Doubling and in some cases quadruple of Southern Californians’ natural gas bills in recent months have been driven by rapid price increases in what’s known as the spot market, a real-time wholesale market for the fuel. The lack of transparency in California’s gasoline spot market played a similarly large role in the pumping California drivers who came to the pump last year.
The secrecy of transactions in these two markets keeps the public in the dark about who is turning their pain into fortune. Transparency will not only reveal beneficiaries, but may discourage future engravings.
Southern California Gas Co., the gas monopoly in Southern California, usually discharges its stored gas in winter rather than buying them in the colder months when they are most expensive. This year, however, instead of tapping into its reserves, the utility decided to buy massive amounts of gas on the spot market — where someone was making a fortune off natural gas prices 10 times higher than normal.
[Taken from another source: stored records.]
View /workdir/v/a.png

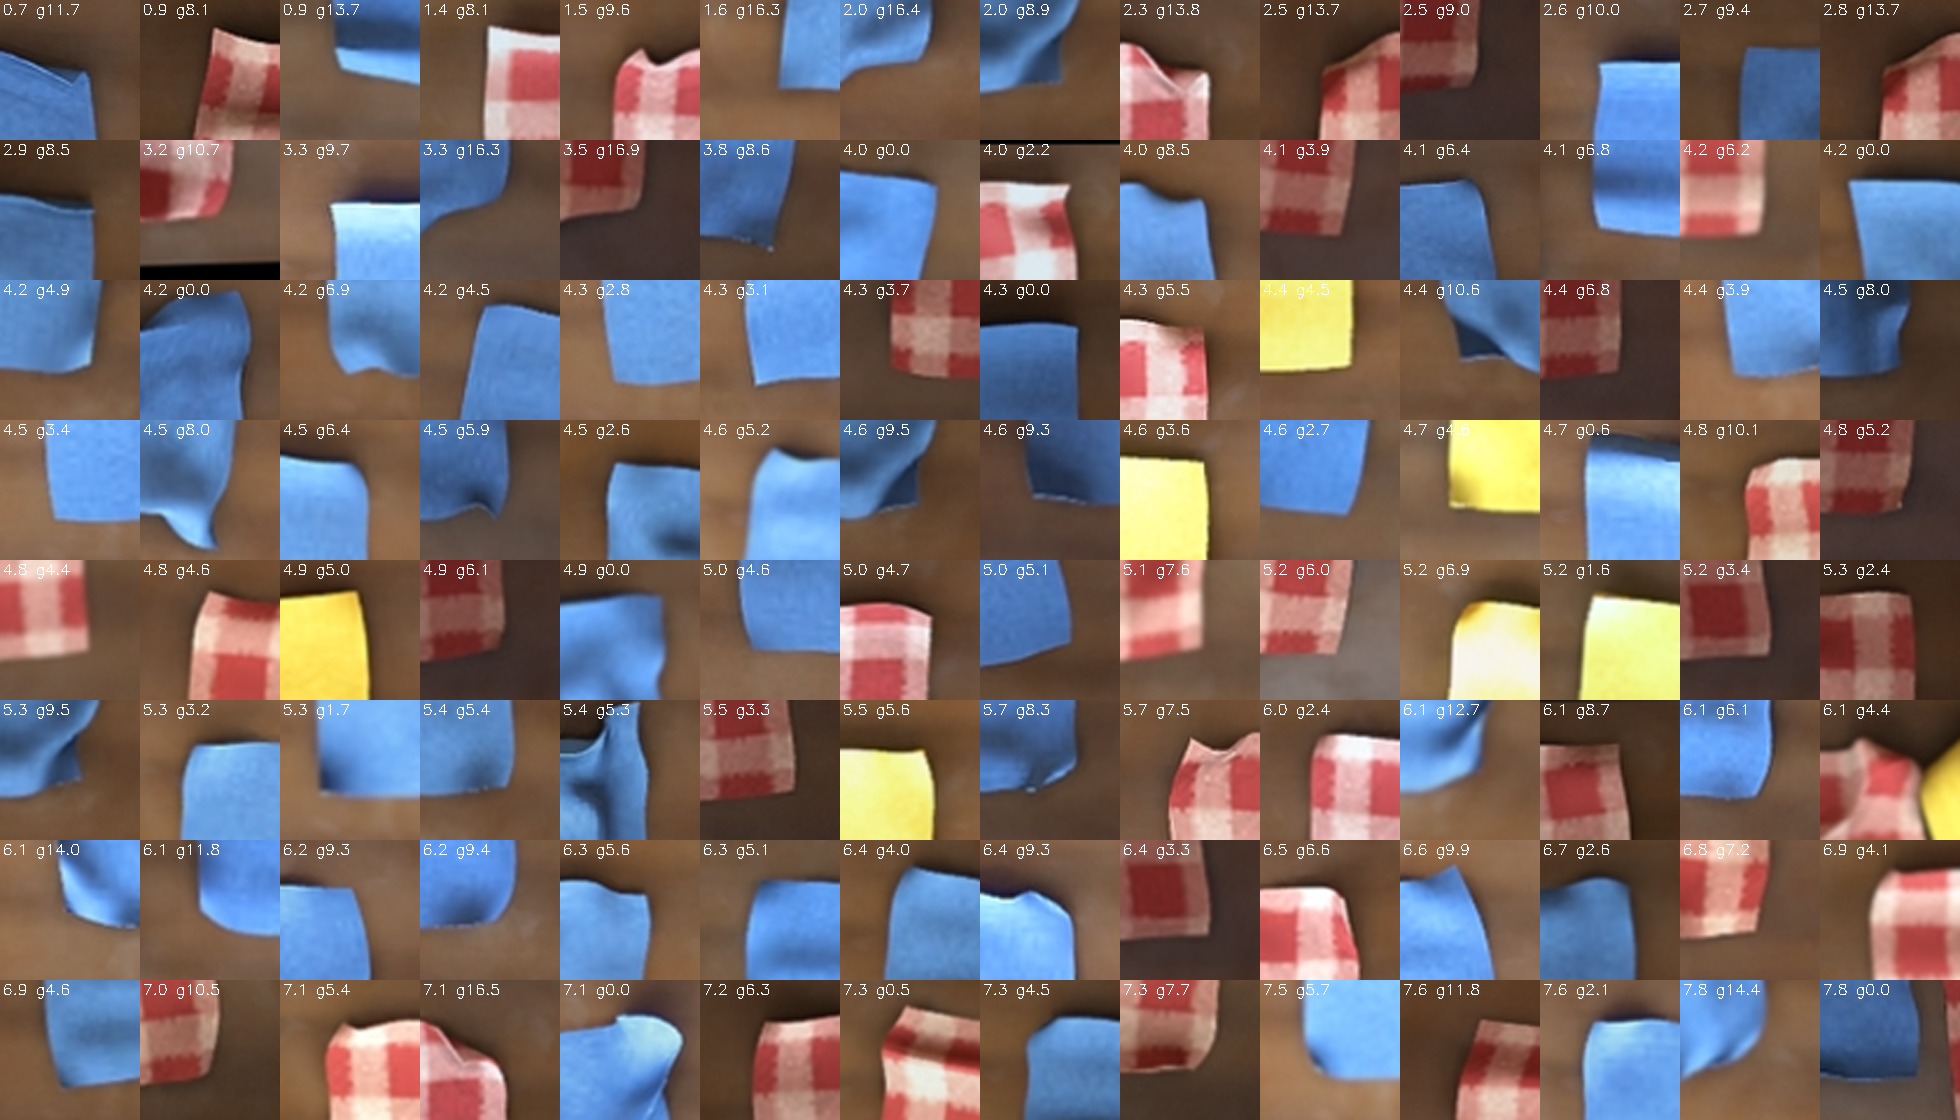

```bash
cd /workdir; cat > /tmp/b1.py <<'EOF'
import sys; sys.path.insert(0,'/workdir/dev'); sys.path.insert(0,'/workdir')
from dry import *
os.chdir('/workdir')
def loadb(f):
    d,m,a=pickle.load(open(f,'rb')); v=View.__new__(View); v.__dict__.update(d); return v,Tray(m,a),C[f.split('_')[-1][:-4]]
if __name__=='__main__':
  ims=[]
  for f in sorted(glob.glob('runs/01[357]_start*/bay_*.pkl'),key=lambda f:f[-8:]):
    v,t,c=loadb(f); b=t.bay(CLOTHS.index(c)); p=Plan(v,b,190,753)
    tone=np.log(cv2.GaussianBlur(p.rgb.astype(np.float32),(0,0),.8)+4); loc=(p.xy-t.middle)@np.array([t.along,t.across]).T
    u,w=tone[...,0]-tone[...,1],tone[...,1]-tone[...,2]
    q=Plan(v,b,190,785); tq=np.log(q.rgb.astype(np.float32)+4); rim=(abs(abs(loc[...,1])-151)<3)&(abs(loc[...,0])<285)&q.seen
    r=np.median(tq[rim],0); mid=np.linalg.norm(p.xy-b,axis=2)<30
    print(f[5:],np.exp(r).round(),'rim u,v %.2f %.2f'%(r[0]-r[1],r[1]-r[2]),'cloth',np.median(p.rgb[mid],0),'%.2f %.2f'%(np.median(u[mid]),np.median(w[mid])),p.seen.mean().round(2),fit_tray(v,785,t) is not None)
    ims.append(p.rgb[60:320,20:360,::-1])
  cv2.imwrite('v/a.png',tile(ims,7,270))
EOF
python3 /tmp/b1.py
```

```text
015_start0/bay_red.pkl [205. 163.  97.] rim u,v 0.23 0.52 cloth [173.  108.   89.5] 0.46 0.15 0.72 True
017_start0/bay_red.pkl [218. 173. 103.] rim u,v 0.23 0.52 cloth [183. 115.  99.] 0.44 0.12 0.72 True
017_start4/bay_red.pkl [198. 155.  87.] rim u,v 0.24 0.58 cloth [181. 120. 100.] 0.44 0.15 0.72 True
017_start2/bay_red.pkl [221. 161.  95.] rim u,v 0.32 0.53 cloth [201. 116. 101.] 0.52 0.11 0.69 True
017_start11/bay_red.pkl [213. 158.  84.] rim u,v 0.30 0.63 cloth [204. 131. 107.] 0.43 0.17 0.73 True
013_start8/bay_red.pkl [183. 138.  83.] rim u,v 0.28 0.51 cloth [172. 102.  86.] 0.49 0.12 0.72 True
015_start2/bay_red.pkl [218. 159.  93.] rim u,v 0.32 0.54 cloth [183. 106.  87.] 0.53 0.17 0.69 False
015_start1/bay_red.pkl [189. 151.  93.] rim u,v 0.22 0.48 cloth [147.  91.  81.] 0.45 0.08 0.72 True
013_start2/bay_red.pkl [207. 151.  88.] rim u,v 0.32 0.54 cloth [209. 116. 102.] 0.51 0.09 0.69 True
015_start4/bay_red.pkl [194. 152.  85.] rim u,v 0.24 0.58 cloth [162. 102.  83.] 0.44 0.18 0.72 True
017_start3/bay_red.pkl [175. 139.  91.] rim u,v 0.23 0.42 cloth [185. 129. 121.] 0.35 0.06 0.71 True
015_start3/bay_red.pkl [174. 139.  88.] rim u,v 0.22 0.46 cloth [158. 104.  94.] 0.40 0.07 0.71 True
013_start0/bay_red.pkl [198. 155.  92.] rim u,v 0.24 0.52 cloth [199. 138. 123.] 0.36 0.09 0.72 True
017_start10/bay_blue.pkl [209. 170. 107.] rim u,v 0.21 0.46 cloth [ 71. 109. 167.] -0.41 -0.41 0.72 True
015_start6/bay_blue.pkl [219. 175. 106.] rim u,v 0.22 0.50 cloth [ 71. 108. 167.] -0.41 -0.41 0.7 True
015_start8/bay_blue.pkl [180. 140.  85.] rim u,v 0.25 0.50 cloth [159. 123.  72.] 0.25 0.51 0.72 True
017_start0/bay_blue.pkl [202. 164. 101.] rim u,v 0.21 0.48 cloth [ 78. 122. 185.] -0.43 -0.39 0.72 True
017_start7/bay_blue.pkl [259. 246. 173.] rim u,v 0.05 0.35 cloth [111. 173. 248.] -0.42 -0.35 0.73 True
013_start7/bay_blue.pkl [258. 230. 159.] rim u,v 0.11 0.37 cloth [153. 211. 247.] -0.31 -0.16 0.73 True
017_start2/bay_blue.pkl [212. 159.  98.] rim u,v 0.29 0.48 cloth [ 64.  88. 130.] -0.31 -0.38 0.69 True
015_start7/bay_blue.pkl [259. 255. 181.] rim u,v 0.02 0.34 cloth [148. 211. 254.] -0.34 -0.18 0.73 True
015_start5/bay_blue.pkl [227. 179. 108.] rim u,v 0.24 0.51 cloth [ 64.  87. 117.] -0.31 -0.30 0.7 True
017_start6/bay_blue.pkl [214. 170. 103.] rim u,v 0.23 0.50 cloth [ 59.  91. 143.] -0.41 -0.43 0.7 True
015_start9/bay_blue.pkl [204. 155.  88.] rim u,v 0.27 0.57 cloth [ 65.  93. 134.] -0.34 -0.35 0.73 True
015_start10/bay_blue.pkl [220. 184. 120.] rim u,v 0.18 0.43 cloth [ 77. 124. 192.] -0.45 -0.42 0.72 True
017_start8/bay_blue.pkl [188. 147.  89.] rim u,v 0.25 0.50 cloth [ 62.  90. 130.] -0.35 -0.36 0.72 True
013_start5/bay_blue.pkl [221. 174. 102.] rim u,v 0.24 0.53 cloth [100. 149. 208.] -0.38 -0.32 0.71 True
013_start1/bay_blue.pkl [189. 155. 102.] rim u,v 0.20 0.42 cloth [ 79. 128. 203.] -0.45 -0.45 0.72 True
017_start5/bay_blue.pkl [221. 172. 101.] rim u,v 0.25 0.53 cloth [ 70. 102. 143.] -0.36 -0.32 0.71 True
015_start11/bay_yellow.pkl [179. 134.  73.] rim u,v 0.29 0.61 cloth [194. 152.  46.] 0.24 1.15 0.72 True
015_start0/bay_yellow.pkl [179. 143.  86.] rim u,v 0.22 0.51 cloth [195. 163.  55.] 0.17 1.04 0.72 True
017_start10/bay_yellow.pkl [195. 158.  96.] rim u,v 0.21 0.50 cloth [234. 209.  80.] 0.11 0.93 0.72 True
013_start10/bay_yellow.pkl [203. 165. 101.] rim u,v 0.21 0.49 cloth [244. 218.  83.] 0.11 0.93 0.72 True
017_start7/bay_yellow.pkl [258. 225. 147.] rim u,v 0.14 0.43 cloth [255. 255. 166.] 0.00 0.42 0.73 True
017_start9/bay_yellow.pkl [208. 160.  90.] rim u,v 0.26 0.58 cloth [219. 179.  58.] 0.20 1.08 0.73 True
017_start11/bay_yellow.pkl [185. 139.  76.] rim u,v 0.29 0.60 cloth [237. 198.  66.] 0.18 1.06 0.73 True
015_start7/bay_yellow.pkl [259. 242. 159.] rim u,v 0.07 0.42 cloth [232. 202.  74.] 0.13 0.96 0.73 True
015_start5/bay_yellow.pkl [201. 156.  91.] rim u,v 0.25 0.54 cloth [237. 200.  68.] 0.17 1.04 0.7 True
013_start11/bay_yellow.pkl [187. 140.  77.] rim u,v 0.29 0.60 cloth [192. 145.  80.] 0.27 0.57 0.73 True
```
The public does not know who reaped this windfall, but it is in our interest to find out. SoCalGas’ parent company, Sempra Energy, has an energy trading arm that sells gas to the utility. Did SoCalGas’ decision to buy at a spike in the spot market drive up the price and help an affiliate? commit murder?
Unfortunately, this remains unclear because spot market transactions in natural gas are protected from public scrutiny. In contrast, similar power deals arose after Enron dealers used deregulation to invade California. Now all electricity trading takes place on the spot market publishedwhich discourages such misconduct.
The Federal Energy Regulatory Commission (FERC) has the authority to disclose natural gas spot market transactions, but has never done so. That is what the non-profit organization Public Citizen did made an application the agency to change it. Southern Californians, who just paid the highest natural gas bills in America, deserve to know who got their hard-earned money.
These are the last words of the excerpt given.